Koffi Fernand KOUAME University of Cocody-Abidjan, Laboratory of Science and Technology of Water and Environment (LSTEE), Department of  Earth Sciences and Mineral Resources (STRM), 22 PoBox 582 Abidjan 22 (Côte d’Ivoire)

Théophile LASM University of Cocody-Abidjan, Laboratory of Science and Technology of Water and Environment (LSTEE), Department of  Earth Sciences and Mineral Resources (STRM), 22 PoBox 582 Abidjan 22 (Côte d’Ivoire)
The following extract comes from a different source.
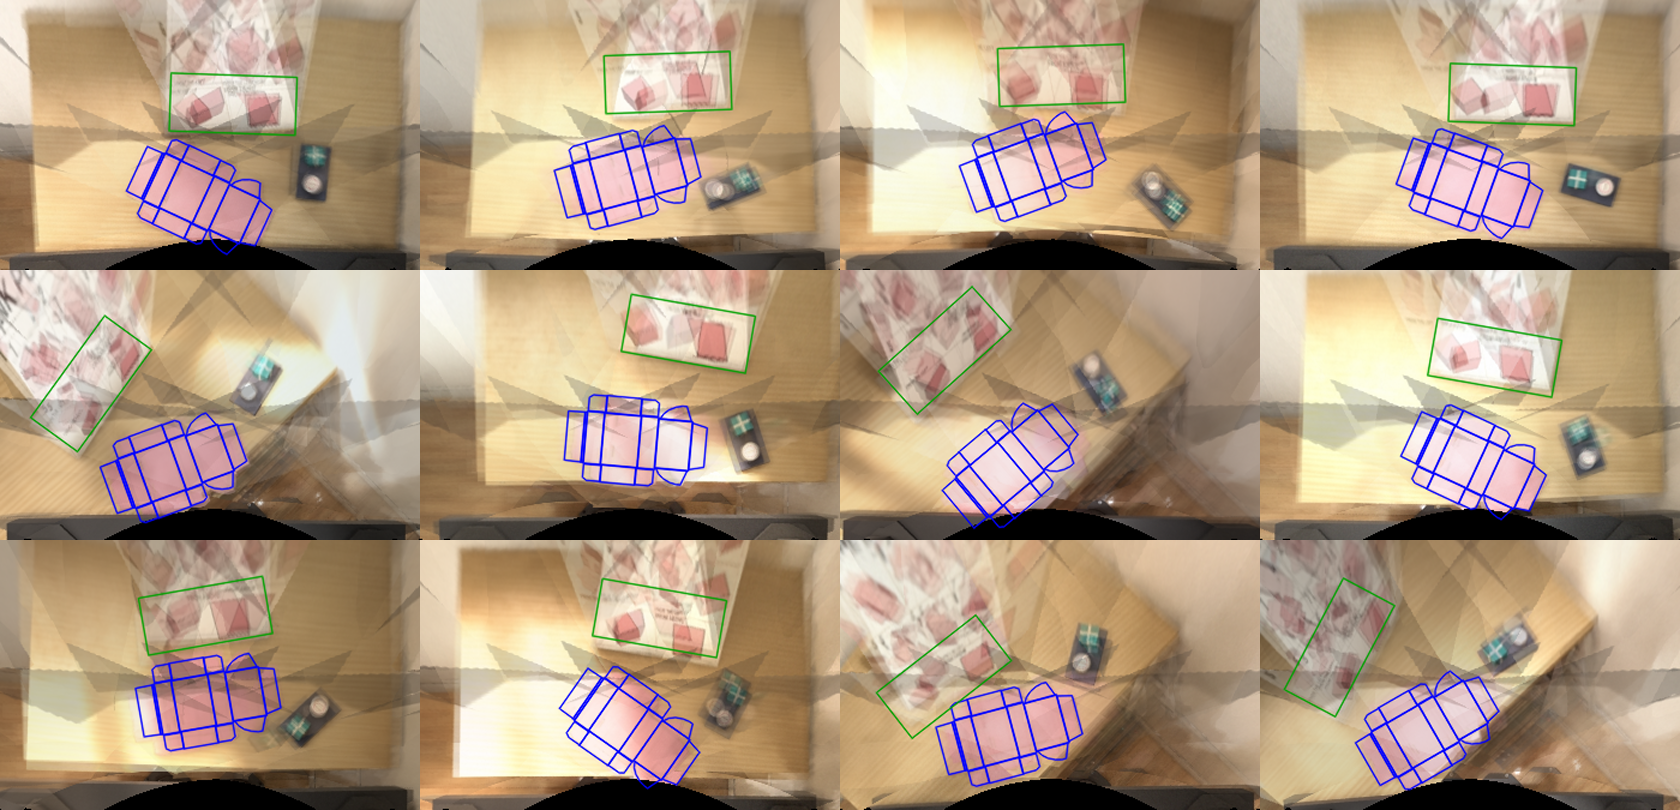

Jean BIEMI University of Cocody-Abidjan, Laboratory of Science and Technology of Water and Environment (LSTEE), Department of  Earth Sciences and Mineral Resources (STRM), 22 PoBox 582 Abidjan 22 (Côte d’Ivoire)

ABSTRACT

This study presents a comparison between two models of the rainfall-runoff transformation on an annual basis: a conceptual model and an artificial neural network (ANN). Both models are applied to three watersheds of the N’zi River (Bandama) in Côte d’Ivoire. The comparative analysis is based on the performances of simulation in terms of Nash-Sutcliffe criterion. The models have been tested on two periods, a dry (1973-1997) and a wet one (1961-1972). The input data of the two models are the rain and the potential evapotranspiration to annual time step. The main results of this work show that the performances of both models (conceptual and neuronal) remain satisfactory in general with Nash-Sutcliffe criterion higher than 60%. These models appeared also robust and suitable for the simulation of the annual flows of rivers. The comparison of the two models has showed that the neural network performed significantly better than the conceptual model.

Key words: Rainfall-runoff modeling, conceptual model, artificial neural network, N’zi-Bandama, Côte d’Ivoire

DOI: 10.6088/ijes.00202030090


© 2012 Copyright Amani Michel KOUASSI et al, licensee IPA.This is an open access article distributed under the Creative Commons Attribution License (2.0) which permits unrestricted use, distribution, and reproduction in any medium, provided the original work is properly cited. The electronic version of the article can be downloaded below.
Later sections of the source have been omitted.